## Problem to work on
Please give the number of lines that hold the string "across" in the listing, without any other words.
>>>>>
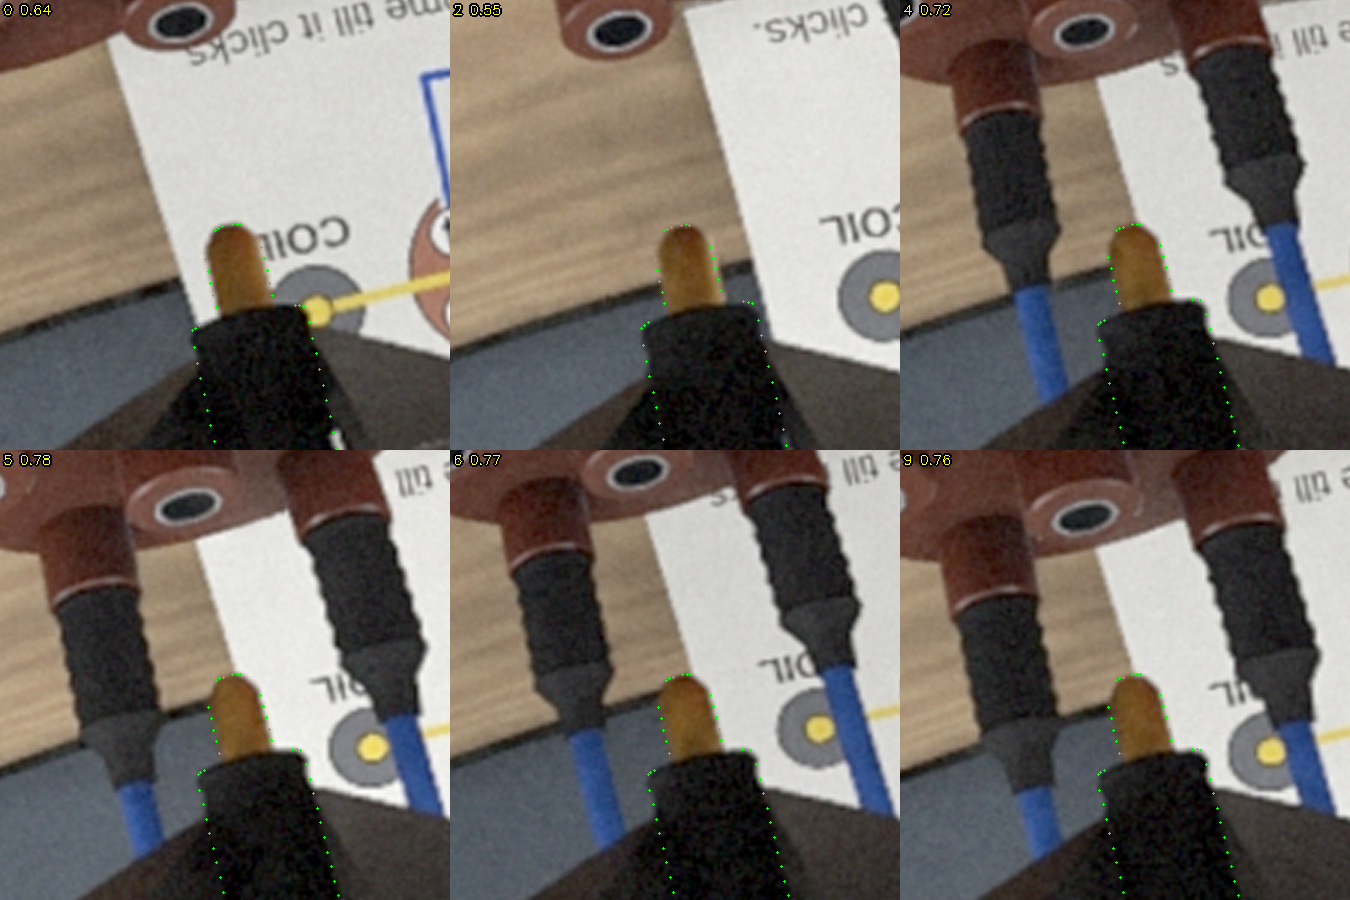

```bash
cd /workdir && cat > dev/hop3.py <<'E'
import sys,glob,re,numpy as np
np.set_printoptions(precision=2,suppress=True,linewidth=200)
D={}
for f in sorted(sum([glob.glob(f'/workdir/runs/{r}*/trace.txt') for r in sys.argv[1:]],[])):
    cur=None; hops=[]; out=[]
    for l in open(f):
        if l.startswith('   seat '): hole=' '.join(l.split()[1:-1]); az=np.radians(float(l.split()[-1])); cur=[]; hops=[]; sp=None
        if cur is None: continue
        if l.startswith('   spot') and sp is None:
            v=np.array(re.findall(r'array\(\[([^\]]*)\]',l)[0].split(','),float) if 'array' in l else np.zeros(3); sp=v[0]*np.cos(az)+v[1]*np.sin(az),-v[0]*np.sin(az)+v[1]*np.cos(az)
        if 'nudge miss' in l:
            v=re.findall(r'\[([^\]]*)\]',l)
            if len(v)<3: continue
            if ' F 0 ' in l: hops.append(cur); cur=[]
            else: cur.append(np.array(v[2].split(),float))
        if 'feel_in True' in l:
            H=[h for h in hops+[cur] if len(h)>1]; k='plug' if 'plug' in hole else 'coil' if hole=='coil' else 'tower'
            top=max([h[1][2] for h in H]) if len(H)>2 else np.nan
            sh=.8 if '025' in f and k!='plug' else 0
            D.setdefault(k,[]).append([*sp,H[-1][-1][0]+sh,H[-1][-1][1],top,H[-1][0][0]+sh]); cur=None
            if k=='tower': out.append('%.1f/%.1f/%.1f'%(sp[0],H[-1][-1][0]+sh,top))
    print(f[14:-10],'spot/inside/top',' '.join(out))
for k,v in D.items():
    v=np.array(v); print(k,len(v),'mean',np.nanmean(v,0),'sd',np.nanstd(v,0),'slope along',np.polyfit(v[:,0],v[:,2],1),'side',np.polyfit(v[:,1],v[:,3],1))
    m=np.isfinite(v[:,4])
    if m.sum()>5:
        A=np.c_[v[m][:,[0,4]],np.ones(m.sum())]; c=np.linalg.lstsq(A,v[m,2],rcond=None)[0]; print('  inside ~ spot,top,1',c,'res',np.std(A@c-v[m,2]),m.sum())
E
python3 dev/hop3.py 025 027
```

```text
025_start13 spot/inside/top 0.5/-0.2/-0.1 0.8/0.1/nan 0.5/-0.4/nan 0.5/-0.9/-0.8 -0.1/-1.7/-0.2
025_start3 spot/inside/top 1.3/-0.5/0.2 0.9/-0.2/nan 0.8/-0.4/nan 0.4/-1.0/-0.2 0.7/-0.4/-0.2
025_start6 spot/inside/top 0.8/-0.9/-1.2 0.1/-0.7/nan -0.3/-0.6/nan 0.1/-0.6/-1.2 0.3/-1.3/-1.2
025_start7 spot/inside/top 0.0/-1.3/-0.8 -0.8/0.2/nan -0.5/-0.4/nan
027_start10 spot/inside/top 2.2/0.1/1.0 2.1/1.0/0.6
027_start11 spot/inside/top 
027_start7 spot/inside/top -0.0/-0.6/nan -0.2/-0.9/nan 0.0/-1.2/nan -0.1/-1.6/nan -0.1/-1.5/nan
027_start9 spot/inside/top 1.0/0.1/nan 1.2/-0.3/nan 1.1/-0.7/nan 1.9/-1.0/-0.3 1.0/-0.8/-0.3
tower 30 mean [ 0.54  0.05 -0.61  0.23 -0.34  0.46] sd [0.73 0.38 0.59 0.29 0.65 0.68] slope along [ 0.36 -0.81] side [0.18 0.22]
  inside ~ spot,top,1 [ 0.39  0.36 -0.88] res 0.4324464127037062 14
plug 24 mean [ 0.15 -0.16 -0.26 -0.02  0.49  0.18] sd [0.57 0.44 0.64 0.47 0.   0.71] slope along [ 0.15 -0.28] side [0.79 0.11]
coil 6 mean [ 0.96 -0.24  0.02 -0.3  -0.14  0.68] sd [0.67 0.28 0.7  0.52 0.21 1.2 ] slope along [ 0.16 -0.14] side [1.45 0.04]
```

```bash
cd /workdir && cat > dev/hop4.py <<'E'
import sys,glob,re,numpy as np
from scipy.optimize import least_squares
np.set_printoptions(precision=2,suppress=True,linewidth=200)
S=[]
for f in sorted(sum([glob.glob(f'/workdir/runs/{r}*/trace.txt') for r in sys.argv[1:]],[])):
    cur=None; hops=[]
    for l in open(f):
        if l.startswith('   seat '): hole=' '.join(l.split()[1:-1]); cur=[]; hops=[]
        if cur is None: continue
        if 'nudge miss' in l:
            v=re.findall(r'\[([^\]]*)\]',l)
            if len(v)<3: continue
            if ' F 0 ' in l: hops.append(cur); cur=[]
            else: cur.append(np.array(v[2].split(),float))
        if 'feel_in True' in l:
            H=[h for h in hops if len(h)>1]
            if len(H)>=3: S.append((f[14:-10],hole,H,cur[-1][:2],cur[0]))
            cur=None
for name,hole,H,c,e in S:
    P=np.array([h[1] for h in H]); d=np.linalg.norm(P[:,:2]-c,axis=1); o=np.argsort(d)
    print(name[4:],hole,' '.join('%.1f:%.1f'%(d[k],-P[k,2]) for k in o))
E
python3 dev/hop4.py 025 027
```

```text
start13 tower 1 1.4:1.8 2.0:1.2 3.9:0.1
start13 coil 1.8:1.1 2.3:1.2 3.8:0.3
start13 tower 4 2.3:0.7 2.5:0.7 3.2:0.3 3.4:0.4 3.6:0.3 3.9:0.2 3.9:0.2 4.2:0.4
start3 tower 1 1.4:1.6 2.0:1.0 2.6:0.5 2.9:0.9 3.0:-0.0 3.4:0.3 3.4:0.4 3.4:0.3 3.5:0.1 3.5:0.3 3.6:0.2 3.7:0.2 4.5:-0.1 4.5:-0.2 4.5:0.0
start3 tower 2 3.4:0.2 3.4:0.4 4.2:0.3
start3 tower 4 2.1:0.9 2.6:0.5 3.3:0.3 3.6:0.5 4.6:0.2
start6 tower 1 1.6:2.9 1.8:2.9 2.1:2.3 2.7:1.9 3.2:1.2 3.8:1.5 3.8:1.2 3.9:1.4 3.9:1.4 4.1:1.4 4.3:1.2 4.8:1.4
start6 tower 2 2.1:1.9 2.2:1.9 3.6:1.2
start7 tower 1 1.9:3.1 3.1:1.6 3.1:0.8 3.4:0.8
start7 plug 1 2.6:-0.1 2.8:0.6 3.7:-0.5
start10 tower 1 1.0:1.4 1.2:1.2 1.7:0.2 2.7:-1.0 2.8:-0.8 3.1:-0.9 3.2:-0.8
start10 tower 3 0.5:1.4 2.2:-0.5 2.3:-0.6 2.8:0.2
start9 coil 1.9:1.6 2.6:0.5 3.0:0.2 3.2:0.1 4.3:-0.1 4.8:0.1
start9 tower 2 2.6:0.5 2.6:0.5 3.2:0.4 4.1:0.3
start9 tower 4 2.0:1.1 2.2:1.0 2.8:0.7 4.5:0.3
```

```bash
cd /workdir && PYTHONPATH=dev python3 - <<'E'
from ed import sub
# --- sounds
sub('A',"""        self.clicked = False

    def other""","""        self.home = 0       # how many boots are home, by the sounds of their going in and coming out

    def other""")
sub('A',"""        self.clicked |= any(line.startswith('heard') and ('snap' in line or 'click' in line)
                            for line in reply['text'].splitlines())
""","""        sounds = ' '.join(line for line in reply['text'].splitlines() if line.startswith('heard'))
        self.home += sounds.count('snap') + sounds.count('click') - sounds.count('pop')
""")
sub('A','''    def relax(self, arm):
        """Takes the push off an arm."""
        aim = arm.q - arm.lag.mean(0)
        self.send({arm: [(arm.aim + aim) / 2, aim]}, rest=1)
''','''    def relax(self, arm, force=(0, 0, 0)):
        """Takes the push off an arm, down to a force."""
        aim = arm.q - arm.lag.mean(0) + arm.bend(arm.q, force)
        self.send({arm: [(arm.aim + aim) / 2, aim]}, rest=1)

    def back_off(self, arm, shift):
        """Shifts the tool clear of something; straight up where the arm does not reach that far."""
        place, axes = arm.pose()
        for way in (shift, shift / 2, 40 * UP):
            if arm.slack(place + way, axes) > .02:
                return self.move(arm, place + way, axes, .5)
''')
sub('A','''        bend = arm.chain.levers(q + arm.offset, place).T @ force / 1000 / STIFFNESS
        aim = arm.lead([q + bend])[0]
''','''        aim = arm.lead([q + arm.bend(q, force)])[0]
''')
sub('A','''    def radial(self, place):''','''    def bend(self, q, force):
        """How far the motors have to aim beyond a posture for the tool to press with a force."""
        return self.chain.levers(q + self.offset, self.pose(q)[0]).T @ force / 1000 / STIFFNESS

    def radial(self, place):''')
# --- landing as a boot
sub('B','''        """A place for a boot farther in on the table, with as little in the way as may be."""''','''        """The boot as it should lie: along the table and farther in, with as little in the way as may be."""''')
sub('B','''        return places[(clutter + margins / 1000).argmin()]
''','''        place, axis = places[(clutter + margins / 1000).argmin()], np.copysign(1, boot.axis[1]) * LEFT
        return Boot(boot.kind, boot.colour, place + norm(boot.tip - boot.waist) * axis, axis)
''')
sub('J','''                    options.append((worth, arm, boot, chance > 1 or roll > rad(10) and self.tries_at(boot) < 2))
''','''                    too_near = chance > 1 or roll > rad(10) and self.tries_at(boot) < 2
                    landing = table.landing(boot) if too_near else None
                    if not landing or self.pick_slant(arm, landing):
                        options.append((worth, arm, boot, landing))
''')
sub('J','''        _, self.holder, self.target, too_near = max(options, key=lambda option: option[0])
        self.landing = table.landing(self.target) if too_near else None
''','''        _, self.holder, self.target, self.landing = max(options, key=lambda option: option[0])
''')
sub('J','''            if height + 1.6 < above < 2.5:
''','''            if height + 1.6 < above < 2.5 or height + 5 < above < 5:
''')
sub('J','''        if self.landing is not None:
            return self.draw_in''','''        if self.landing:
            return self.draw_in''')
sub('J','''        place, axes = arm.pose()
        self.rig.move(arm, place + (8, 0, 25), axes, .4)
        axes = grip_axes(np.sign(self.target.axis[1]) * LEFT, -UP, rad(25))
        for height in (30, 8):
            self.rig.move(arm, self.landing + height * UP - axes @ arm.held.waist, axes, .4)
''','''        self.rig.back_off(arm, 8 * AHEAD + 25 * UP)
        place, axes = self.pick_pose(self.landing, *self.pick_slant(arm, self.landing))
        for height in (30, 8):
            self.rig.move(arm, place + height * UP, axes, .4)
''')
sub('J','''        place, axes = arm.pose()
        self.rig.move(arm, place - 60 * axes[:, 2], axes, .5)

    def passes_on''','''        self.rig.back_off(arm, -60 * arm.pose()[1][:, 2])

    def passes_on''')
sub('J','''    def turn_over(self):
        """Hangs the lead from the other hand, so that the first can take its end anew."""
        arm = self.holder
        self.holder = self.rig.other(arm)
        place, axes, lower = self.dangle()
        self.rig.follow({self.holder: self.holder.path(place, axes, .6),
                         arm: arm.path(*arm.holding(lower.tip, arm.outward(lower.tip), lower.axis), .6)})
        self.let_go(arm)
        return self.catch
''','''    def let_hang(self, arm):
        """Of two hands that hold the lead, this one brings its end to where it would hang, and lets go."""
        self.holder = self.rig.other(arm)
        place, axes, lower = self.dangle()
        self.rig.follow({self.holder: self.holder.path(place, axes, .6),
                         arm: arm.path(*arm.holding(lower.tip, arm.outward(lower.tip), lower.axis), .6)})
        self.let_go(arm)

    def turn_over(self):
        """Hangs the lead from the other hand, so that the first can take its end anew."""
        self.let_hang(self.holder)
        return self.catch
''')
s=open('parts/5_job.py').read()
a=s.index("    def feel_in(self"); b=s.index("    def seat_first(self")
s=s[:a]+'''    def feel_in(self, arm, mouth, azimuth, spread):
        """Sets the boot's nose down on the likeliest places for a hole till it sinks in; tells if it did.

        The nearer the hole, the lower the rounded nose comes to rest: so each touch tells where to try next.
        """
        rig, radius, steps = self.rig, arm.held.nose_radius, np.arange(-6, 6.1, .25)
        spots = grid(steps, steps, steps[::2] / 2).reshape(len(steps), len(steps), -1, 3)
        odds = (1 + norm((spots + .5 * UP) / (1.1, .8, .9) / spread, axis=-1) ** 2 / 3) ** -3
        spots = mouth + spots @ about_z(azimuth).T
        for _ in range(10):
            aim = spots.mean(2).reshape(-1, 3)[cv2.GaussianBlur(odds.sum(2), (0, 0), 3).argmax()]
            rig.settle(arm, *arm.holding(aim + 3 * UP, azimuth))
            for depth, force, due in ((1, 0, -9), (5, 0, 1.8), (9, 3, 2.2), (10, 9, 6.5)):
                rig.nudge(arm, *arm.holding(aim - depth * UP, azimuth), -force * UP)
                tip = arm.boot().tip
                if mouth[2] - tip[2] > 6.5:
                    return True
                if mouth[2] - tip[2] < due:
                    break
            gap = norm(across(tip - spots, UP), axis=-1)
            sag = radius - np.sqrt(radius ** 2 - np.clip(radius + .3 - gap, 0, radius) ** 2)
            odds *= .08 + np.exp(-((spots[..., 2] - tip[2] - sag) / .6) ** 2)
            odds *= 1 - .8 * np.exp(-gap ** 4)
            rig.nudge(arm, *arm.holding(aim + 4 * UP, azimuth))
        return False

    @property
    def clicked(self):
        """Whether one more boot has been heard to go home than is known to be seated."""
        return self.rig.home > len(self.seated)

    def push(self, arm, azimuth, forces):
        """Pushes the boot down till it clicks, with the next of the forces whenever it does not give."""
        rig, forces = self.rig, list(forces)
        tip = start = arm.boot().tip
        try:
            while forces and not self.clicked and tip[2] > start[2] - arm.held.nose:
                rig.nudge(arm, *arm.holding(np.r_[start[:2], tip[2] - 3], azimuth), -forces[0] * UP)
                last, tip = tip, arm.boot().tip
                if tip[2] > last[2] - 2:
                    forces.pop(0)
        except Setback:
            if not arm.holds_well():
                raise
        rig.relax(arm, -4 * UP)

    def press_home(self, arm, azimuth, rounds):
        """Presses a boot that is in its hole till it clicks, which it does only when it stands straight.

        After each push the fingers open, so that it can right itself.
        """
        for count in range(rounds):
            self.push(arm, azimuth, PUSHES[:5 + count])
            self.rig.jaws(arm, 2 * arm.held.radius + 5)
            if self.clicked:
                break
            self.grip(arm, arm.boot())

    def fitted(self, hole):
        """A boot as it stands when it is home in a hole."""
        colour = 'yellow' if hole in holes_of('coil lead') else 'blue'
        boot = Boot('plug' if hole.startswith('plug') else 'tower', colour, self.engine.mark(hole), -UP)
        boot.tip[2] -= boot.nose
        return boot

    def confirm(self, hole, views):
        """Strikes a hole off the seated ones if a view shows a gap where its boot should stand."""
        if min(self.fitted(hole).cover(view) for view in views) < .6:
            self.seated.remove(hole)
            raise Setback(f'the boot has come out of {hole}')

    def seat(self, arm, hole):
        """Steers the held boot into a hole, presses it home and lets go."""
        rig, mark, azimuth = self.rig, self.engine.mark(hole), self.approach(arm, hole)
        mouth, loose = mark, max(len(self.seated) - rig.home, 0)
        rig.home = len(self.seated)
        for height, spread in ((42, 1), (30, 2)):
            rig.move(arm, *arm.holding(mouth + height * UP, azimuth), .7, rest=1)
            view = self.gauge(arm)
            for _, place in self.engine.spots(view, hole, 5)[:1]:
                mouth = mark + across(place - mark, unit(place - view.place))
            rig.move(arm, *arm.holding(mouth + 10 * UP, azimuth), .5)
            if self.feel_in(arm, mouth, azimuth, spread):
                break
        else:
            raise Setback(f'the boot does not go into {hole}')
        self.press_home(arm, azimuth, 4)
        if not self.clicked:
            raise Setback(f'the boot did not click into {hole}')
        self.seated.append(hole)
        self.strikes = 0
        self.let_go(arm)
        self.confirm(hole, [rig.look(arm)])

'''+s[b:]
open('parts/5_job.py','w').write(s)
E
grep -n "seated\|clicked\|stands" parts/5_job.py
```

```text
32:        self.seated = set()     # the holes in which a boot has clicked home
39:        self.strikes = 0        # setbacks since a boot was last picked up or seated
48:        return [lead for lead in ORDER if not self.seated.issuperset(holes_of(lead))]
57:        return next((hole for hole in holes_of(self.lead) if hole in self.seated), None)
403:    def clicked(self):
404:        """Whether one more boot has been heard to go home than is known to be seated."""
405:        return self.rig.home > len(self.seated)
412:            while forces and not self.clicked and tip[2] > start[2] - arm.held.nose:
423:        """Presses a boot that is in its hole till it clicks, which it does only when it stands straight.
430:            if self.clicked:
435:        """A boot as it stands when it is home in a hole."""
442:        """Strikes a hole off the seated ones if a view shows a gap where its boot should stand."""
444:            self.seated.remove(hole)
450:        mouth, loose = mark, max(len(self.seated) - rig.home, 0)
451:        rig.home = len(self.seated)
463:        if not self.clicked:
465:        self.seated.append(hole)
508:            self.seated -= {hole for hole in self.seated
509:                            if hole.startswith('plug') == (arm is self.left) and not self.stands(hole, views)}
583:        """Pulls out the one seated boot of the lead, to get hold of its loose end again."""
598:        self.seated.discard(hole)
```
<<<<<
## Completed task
2